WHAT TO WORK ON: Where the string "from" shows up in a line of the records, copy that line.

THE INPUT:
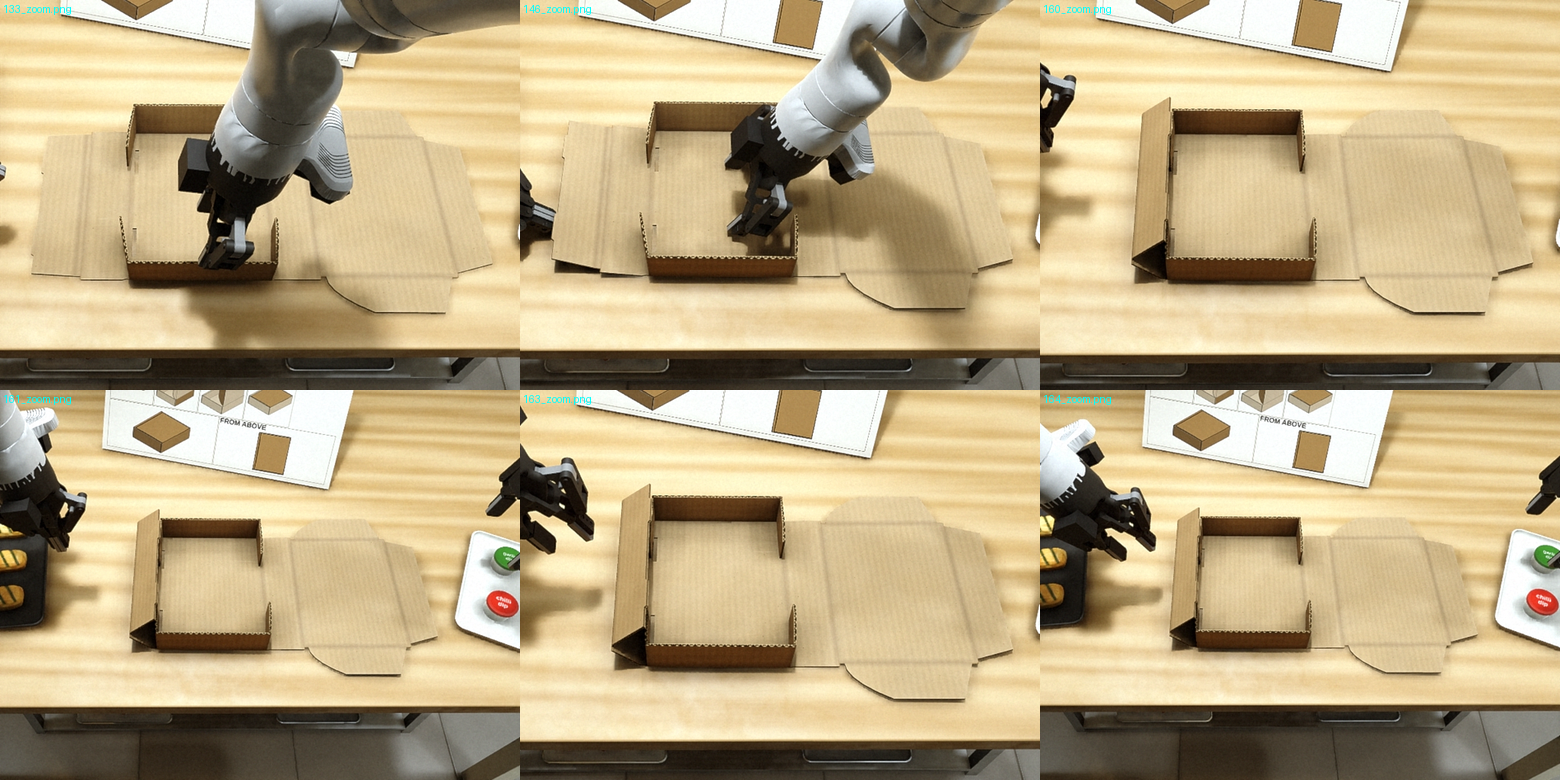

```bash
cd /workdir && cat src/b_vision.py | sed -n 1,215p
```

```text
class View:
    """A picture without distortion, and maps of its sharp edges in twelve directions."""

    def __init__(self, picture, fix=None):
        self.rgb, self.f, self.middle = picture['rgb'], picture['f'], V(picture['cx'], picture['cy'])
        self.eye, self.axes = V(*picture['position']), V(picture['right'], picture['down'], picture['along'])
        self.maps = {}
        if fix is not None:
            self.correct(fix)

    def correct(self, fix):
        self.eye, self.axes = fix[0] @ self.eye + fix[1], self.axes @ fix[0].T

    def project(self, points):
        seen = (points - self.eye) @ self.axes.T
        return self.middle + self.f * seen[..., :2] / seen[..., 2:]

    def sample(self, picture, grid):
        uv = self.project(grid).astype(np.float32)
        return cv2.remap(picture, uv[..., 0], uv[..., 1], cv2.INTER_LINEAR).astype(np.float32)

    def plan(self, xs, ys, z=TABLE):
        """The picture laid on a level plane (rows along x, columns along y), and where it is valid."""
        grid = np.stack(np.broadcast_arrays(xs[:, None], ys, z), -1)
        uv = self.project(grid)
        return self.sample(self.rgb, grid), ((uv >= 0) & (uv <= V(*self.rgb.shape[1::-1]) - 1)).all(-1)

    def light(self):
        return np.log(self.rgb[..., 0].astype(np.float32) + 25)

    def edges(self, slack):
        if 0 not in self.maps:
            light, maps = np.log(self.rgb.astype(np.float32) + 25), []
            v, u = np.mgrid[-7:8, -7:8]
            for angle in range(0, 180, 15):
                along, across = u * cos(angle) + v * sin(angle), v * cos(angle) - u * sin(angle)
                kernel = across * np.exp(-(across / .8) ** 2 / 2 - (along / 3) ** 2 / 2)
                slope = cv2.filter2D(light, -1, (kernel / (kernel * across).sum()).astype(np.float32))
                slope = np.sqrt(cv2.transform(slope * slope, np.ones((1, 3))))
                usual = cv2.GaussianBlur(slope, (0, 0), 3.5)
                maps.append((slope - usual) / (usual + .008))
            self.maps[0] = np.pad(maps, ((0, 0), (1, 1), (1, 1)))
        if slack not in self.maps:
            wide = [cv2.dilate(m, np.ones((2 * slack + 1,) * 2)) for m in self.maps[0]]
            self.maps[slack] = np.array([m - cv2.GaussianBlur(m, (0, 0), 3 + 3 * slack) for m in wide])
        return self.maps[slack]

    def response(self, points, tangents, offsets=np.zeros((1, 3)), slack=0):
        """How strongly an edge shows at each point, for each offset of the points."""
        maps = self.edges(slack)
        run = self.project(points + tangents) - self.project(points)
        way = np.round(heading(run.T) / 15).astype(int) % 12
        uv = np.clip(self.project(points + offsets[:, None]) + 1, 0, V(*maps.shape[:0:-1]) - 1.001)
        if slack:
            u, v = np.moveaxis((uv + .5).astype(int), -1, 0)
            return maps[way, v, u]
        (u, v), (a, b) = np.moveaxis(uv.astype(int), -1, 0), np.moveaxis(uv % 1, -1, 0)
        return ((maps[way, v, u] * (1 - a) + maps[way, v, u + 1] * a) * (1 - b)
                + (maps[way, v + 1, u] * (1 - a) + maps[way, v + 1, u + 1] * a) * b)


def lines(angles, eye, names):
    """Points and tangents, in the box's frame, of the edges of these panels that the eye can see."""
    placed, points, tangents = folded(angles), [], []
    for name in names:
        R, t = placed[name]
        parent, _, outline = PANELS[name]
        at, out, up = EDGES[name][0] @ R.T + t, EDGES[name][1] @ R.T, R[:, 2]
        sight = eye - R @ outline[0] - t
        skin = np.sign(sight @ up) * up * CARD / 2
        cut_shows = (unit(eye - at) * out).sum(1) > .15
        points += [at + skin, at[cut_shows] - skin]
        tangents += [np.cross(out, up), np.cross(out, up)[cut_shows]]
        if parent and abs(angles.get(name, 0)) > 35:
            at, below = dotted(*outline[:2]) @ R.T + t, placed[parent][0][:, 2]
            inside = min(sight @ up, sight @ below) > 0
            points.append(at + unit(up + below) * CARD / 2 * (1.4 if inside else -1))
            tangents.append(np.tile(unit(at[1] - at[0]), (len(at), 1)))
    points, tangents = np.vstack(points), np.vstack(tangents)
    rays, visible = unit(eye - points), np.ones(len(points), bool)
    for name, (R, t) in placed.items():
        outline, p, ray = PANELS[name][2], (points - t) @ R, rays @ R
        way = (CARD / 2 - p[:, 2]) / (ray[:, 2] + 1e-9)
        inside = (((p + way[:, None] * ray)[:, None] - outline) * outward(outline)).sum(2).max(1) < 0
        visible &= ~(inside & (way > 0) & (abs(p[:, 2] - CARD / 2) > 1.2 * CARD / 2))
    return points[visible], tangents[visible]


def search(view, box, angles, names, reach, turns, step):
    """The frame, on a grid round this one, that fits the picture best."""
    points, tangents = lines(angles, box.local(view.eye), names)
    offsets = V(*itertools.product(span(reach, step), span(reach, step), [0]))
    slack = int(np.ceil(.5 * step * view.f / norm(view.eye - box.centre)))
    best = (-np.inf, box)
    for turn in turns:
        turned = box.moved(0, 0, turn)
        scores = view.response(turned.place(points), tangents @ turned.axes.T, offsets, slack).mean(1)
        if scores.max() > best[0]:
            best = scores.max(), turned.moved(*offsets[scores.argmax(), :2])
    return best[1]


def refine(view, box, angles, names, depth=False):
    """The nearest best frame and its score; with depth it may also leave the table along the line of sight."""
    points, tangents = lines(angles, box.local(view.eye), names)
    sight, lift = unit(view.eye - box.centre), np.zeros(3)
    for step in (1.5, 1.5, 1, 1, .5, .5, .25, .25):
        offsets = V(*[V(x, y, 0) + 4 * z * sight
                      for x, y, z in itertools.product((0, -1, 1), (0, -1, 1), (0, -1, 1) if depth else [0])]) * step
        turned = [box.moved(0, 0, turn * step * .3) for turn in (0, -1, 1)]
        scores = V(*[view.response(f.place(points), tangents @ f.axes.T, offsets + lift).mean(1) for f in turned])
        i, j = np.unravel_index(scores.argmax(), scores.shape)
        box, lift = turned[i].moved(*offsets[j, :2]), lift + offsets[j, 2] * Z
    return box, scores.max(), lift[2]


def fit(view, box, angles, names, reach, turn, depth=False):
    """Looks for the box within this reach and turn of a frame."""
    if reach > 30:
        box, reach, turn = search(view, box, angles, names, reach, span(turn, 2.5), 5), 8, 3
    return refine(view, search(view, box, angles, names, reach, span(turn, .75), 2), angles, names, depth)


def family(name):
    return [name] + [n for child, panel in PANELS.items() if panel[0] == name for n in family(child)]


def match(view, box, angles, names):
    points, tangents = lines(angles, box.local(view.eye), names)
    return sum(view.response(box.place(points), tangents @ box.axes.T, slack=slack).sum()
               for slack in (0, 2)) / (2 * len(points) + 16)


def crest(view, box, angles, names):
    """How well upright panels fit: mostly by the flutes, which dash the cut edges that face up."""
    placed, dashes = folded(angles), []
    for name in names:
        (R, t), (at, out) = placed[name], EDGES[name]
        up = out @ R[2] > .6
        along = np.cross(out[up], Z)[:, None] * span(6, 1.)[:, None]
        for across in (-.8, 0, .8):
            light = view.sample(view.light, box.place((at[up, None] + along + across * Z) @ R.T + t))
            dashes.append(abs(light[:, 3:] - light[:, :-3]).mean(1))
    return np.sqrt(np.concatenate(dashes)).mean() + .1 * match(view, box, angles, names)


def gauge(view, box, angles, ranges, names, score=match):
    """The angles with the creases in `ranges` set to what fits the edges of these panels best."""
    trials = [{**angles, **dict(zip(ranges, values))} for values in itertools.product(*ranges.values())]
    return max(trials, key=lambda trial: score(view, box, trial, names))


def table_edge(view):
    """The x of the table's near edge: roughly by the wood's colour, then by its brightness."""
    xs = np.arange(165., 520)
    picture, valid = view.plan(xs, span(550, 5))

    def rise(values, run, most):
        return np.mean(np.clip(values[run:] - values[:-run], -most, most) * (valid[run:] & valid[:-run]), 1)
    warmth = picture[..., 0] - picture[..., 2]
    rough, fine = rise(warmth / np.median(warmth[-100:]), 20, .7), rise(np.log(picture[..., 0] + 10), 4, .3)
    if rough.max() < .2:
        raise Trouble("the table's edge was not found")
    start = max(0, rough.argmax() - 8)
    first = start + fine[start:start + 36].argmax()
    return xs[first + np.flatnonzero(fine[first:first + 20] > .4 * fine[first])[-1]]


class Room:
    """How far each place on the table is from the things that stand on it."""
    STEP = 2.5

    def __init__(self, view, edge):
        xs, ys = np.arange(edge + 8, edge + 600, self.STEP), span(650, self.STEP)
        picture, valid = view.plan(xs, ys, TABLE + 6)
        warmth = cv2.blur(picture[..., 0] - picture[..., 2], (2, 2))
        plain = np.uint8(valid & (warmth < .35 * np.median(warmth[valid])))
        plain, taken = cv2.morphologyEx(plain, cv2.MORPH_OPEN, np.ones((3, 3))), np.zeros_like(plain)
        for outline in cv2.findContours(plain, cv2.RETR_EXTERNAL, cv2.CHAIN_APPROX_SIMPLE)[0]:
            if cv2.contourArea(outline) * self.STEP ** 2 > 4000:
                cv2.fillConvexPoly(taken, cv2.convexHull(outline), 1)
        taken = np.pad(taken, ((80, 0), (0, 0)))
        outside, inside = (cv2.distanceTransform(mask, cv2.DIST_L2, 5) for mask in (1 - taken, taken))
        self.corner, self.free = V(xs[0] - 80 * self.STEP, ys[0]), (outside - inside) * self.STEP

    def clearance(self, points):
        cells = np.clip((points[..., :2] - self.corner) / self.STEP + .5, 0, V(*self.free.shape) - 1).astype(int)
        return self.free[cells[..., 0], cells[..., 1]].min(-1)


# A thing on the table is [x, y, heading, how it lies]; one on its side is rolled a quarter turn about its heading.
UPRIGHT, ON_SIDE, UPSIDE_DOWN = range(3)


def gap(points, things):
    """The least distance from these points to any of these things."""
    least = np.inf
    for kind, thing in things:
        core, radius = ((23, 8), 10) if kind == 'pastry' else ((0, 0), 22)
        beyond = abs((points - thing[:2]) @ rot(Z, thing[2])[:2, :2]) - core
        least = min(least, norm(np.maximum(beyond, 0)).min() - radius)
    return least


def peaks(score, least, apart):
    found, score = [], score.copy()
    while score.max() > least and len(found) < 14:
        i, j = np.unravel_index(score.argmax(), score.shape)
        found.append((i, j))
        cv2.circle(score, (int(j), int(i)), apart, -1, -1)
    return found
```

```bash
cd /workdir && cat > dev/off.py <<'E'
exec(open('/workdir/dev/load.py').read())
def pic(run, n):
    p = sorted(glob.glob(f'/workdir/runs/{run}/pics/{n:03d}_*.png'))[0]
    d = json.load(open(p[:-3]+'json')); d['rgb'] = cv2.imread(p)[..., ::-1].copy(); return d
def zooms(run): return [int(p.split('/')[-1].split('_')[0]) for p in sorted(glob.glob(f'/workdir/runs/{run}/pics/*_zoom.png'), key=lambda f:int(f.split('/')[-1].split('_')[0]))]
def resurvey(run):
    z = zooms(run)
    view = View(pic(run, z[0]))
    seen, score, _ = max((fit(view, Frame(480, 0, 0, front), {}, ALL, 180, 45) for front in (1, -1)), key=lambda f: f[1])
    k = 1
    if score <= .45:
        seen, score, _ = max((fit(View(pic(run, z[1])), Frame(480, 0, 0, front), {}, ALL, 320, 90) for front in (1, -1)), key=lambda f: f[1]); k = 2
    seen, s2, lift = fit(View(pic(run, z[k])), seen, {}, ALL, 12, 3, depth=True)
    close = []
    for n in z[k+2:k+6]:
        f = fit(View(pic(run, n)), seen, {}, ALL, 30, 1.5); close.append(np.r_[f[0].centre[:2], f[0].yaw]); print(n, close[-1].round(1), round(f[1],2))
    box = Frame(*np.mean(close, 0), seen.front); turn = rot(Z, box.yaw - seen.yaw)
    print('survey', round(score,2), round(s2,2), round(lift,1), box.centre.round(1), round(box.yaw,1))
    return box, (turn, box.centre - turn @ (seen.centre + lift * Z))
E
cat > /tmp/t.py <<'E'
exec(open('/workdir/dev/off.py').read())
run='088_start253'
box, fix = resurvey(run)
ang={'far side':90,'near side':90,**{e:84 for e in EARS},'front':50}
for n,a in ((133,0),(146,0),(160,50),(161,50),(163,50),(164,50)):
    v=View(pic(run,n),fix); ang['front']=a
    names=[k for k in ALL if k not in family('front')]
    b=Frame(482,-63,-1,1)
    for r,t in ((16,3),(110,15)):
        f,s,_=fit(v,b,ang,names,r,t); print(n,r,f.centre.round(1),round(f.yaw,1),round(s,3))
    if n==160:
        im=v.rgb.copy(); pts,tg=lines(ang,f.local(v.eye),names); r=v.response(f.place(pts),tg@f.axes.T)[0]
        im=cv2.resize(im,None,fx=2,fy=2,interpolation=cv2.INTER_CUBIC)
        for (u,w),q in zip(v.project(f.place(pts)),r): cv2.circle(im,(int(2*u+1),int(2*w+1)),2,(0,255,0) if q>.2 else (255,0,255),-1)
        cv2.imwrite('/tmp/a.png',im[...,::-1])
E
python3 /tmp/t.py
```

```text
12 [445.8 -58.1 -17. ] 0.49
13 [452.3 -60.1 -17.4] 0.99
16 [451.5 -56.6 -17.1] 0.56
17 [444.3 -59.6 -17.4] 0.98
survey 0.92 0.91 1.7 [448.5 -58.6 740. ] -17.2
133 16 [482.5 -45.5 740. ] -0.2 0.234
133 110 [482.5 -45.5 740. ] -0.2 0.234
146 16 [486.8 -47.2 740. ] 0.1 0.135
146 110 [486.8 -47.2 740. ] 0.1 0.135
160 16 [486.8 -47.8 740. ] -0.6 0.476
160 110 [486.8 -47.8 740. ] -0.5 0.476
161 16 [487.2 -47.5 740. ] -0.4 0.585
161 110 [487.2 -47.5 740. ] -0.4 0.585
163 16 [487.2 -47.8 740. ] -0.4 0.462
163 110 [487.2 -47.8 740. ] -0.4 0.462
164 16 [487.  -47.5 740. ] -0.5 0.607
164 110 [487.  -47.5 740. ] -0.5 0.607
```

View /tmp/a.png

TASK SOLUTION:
    """How far each place on the table is from the things that stand on it."""
    """The least distance from these points to any of these things."""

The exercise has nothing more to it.